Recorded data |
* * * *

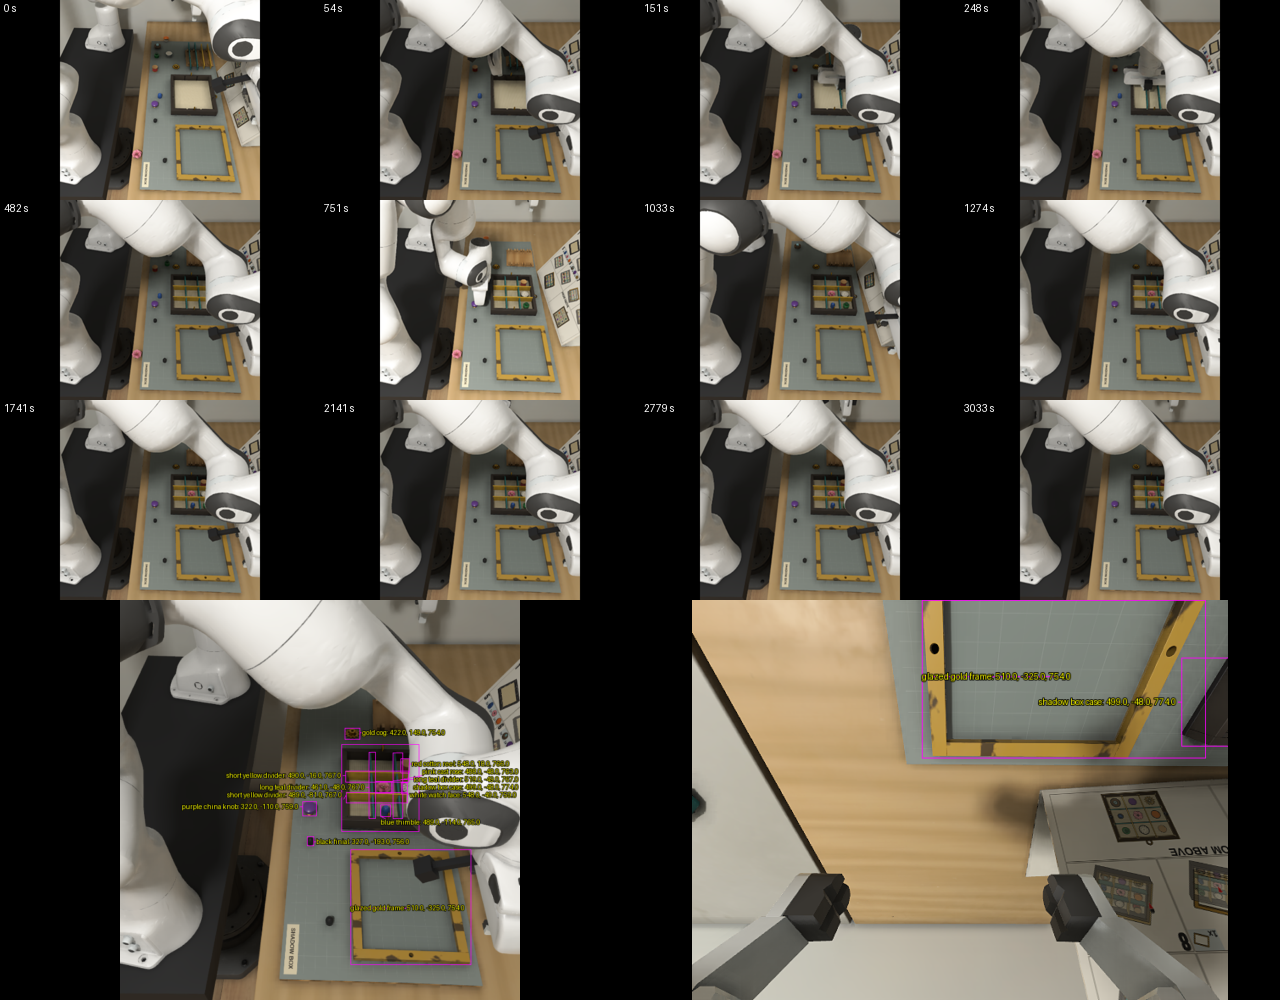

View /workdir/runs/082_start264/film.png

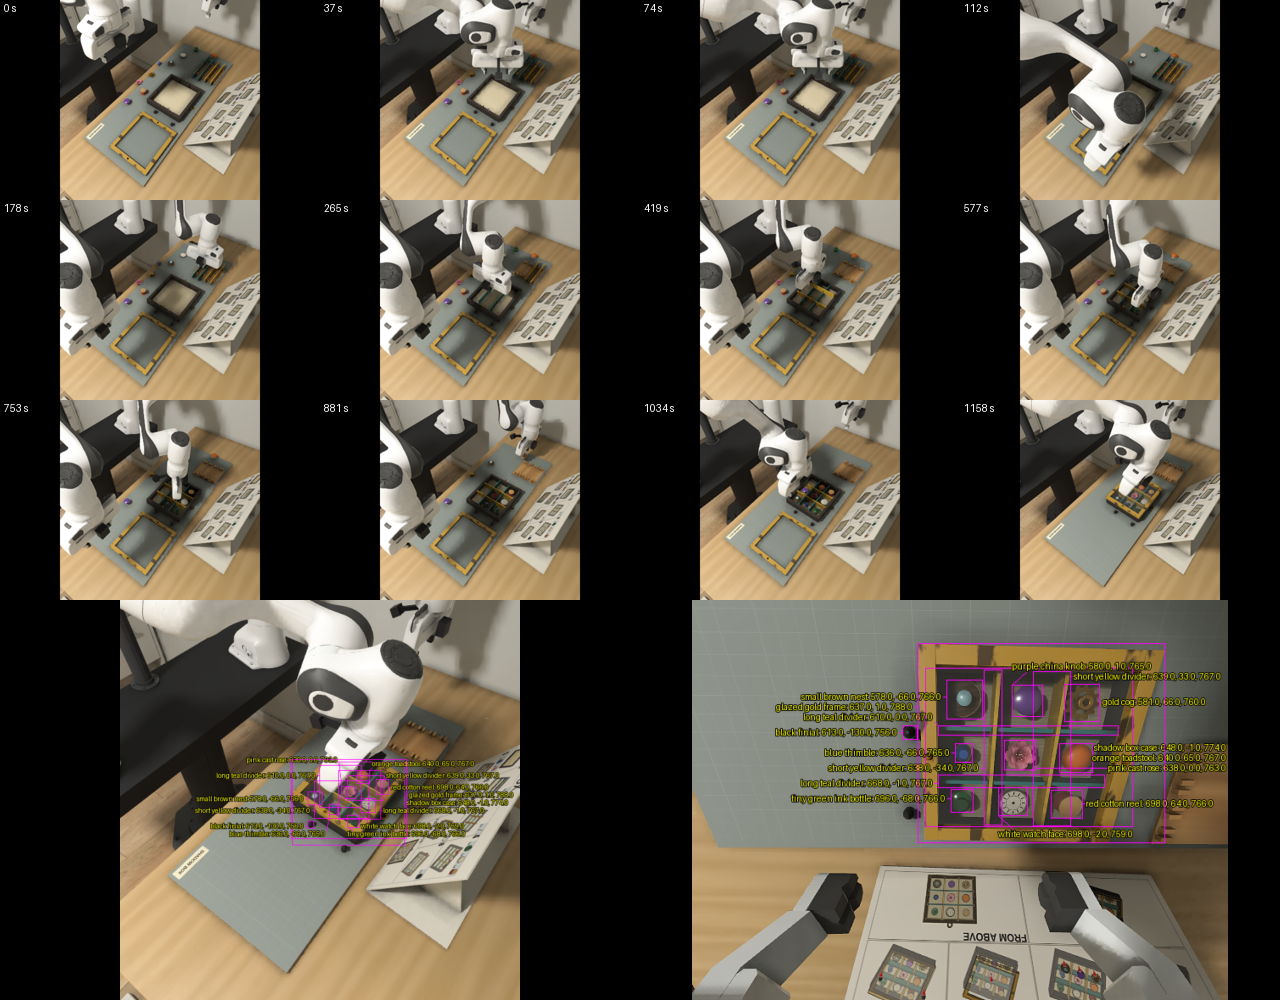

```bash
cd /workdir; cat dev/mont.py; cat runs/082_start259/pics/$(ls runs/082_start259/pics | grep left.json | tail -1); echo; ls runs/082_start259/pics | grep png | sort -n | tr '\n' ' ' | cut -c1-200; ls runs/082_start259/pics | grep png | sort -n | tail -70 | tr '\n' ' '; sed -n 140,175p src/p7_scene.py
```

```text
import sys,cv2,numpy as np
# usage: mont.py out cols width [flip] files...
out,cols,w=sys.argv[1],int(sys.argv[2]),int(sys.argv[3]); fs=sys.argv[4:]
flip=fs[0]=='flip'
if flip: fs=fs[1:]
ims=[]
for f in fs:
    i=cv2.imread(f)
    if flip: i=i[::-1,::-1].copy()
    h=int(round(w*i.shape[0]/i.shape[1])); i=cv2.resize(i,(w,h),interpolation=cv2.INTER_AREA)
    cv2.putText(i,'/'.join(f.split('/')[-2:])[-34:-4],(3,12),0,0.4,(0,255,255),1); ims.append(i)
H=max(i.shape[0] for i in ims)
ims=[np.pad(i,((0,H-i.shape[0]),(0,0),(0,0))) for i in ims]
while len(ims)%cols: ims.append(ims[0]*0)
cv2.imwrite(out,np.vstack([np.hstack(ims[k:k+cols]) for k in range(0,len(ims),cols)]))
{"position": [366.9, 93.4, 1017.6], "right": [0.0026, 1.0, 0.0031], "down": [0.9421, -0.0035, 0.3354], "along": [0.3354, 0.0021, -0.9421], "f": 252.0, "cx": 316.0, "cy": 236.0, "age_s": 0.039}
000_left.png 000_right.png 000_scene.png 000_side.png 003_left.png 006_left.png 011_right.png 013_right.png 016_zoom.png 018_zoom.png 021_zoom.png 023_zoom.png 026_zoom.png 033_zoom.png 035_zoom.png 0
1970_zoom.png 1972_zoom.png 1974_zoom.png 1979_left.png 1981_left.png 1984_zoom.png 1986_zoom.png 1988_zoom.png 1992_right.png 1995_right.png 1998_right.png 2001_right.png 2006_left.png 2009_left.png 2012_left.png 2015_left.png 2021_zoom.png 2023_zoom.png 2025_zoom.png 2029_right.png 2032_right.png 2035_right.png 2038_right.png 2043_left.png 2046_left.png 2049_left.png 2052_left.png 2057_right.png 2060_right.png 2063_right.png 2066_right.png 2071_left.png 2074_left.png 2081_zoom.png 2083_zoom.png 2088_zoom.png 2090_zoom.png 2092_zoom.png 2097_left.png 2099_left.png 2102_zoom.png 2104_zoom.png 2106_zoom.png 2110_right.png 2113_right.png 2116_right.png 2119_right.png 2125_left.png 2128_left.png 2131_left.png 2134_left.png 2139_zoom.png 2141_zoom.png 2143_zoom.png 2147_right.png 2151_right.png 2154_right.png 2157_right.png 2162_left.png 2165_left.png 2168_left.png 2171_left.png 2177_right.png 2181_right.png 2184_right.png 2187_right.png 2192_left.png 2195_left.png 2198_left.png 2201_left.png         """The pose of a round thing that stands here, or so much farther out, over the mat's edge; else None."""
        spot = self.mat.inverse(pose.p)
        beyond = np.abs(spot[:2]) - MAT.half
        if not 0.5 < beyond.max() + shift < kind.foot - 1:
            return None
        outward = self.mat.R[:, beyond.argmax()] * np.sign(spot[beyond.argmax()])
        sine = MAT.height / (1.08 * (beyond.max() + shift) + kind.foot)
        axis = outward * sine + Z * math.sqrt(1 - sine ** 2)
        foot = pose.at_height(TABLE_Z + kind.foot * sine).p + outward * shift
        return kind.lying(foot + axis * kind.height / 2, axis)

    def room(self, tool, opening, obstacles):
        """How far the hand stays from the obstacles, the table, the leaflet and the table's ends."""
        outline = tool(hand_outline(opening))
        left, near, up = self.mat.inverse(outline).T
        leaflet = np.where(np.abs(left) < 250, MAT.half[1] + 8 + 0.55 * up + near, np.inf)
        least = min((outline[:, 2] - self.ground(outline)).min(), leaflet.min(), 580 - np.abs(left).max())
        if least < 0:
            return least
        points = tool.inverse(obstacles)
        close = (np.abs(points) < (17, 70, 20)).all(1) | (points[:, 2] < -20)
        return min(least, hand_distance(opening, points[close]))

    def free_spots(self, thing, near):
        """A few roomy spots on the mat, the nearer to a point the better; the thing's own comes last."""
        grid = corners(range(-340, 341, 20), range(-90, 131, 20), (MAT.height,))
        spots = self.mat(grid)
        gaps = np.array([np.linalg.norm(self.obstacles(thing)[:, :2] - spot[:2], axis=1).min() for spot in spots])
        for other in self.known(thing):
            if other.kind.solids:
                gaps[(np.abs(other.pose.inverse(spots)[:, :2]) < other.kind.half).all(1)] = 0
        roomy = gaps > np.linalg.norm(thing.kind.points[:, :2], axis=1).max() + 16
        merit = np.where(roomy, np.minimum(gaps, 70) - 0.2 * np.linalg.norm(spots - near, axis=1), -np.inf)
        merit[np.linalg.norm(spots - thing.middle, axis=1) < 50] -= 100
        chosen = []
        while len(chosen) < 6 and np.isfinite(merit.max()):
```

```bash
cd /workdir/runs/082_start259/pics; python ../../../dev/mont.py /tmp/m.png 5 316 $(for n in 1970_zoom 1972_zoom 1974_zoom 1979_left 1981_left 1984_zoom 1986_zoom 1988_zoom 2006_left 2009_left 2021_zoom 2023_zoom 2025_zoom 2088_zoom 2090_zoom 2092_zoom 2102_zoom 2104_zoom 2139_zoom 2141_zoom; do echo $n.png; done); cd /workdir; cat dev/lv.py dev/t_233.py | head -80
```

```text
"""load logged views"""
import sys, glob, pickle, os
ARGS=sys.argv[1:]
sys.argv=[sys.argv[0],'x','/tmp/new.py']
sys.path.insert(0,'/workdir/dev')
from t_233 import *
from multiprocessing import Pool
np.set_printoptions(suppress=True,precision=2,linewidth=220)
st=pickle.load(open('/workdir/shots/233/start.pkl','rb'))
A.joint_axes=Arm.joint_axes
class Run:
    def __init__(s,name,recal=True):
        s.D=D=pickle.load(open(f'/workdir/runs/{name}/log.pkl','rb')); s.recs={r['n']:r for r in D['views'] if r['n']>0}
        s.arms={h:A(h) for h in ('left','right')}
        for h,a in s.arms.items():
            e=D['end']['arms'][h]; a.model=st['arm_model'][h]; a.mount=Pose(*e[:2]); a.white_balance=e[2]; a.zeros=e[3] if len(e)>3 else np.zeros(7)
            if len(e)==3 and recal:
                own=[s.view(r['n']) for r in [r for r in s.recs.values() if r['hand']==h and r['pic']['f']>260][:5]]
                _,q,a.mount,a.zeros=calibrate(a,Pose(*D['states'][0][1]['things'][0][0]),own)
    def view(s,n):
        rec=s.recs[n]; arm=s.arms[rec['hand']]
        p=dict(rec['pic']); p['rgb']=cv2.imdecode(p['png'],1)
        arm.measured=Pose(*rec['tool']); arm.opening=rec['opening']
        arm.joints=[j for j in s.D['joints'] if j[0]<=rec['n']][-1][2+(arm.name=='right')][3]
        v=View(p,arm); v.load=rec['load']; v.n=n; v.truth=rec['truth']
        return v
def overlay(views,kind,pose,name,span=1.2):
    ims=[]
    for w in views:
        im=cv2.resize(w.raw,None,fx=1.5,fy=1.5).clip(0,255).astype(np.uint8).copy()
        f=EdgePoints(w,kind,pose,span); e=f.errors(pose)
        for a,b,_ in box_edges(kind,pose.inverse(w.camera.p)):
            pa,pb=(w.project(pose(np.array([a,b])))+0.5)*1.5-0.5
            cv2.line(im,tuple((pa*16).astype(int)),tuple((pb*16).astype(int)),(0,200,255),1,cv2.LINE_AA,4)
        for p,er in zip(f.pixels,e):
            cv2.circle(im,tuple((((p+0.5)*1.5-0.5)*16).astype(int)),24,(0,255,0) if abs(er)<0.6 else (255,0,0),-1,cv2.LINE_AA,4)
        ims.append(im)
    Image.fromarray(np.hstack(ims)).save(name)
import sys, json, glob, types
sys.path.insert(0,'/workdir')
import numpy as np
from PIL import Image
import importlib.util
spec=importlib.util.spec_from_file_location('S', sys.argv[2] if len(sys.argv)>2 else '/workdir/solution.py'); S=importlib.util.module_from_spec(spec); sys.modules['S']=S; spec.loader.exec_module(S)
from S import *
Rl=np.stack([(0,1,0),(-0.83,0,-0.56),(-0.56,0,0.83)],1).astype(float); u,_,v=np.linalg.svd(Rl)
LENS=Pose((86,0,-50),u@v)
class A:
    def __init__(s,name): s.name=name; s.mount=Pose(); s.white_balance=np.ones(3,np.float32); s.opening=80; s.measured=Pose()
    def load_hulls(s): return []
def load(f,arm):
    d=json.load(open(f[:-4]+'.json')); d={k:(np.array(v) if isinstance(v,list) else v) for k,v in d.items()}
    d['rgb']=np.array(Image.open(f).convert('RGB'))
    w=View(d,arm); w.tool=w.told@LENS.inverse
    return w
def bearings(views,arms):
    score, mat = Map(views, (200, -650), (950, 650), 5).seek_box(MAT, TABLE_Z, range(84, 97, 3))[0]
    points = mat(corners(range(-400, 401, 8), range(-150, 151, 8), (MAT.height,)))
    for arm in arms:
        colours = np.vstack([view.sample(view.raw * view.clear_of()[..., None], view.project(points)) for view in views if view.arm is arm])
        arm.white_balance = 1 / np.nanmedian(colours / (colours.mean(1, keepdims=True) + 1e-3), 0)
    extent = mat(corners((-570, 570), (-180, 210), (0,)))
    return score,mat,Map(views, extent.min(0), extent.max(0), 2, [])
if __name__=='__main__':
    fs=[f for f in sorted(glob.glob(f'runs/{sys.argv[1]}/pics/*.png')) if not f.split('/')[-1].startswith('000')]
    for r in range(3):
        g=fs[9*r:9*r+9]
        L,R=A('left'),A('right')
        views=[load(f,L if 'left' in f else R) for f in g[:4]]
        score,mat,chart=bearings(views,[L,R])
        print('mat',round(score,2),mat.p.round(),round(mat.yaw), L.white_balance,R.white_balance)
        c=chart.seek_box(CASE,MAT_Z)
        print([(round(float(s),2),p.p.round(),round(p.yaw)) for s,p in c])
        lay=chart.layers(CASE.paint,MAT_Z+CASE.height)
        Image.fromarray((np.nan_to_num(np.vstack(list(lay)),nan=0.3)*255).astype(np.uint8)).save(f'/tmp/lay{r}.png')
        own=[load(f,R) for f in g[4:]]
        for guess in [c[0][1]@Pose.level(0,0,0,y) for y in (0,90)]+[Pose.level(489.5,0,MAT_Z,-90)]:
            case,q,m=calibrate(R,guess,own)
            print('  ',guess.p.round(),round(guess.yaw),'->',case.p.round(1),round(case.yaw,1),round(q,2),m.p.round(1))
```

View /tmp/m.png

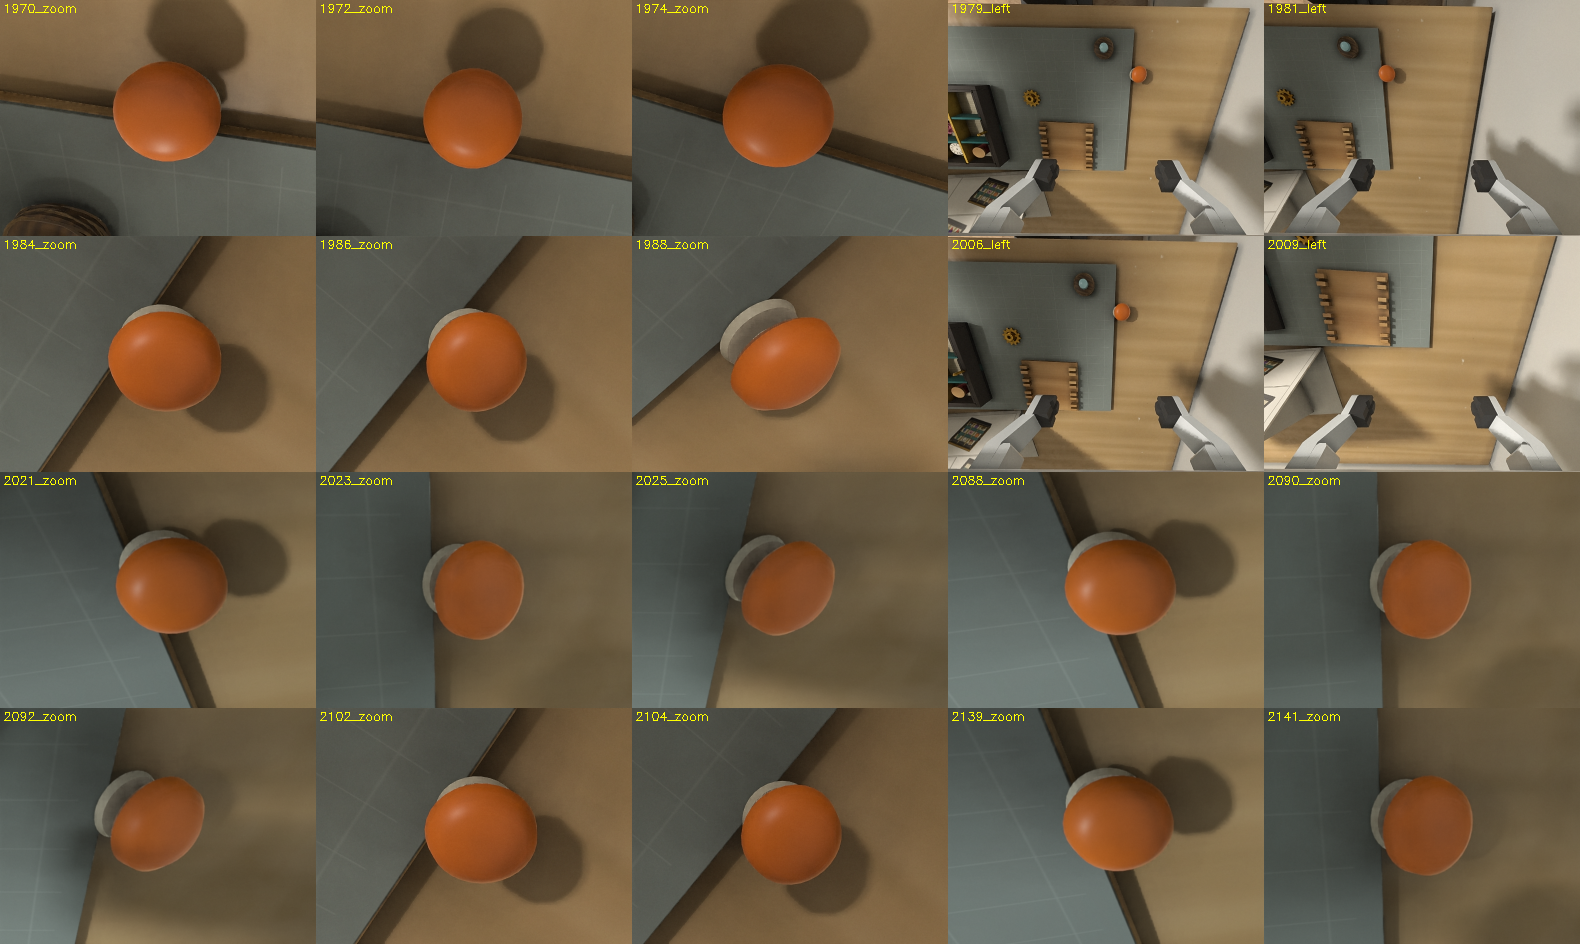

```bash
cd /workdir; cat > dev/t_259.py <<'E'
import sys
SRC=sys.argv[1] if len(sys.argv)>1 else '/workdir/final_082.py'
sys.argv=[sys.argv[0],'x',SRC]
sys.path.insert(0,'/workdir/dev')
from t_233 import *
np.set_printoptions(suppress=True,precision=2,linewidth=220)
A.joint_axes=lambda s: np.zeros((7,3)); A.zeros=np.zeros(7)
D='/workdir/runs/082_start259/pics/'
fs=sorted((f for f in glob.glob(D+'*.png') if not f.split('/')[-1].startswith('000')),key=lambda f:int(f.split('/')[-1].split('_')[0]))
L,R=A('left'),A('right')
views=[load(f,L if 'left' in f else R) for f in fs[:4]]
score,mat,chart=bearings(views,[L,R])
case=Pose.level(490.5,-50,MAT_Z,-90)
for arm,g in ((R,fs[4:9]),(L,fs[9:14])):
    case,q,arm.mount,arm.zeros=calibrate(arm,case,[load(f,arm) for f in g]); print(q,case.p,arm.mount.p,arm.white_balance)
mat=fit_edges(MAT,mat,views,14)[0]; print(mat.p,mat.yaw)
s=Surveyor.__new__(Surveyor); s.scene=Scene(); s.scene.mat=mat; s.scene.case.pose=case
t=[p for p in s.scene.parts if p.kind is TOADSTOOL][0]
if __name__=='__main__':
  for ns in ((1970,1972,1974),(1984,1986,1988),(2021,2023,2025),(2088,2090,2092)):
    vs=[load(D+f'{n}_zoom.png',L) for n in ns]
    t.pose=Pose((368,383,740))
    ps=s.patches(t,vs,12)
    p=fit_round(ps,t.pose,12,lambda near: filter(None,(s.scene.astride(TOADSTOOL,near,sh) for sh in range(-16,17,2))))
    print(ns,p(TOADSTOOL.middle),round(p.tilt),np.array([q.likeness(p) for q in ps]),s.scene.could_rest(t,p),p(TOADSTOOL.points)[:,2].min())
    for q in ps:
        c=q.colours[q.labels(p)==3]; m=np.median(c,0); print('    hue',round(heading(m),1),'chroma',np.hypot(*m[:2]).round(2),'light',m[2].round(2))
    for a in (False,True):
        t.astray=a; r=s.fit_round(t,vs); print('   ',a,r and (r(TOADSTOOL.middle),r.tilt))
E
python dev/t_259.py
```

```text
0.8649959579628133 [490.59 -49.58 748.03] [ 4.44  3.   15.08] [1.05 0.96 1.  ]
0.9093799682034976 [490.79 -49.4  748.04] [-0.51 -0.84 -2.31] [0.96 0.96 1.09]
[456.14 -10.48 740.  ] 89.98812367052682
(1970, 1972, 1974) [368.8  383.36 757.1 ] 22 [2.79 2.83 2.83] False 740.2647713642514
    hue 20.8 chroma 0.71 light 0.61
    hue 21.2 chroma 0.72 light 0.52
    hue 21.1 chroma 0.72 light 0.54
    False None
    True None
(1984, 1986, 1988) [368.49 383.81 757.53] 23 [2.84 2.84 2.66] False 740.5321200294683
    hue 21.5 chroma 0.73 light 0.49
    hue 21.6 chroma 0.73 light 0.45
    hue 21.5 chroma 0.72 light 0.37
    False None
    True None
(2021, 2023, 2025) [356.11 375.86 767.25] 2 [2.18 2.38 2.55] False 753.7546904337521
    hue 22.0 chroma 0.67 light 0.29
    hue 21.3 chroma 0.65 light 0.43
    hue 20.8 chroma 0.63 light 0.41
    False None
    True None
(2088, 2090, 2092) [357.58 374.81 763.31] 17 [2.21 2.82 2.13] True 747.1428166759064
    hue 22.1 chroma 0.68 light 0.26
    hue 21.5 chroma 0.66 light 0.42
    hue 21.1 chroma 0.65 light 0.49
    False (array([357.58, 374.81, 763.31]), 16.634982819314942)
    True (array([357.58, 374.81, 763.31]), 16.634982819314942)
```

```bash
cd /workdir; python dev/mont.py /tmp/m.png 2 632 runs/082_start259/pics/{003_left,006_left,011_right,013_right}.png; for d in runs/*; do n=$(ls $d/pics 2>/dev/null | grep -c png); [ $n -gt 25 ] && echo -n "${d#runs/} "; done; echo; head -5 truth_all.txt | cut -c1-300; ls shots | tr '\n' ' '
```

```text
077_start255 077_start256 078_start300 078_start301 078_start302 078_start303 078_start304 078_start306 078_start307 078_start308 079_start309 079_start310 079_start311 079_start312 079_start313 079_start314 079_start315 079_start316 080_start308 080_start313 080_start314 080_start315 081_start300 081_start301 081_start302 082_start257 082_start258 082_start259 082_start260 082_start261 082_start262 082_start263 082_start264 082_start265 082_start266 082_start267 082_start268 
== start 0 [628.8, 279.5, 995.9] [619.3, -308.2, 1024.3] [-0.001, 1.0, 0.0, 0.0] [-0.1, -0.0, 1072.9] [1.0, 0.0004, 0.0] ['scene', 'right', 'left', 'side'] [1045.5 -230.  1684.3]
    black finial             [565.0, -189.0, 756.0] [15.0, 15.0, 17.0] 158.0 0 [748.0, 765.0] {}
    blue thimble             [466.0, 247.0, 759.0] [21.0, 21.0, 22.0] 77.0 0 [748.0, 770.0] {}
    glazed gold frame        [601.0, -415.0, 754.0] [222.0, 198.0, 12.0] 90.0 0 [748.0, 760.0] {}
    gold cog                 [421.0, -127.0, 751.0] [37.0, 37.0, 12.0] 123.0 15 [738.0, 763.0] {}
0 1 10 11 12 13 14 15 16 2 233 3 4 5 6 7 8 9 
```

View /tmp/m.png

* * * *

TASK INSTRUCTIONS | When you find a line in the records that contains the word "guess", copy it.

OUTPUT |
        for guess in [c[0][1]@Pose.level(0,0,0,y) for y in (0,90)]+[Pose.level(489.5,0,MAT_Z,-90)]:
            case,q,m=calibrate(R,guess,own)
            print('  ',guess.p.round(),round(guess.yaw),'->',case.p.round(1),round(case.yaw,1),round(q,2),m.p.round(1))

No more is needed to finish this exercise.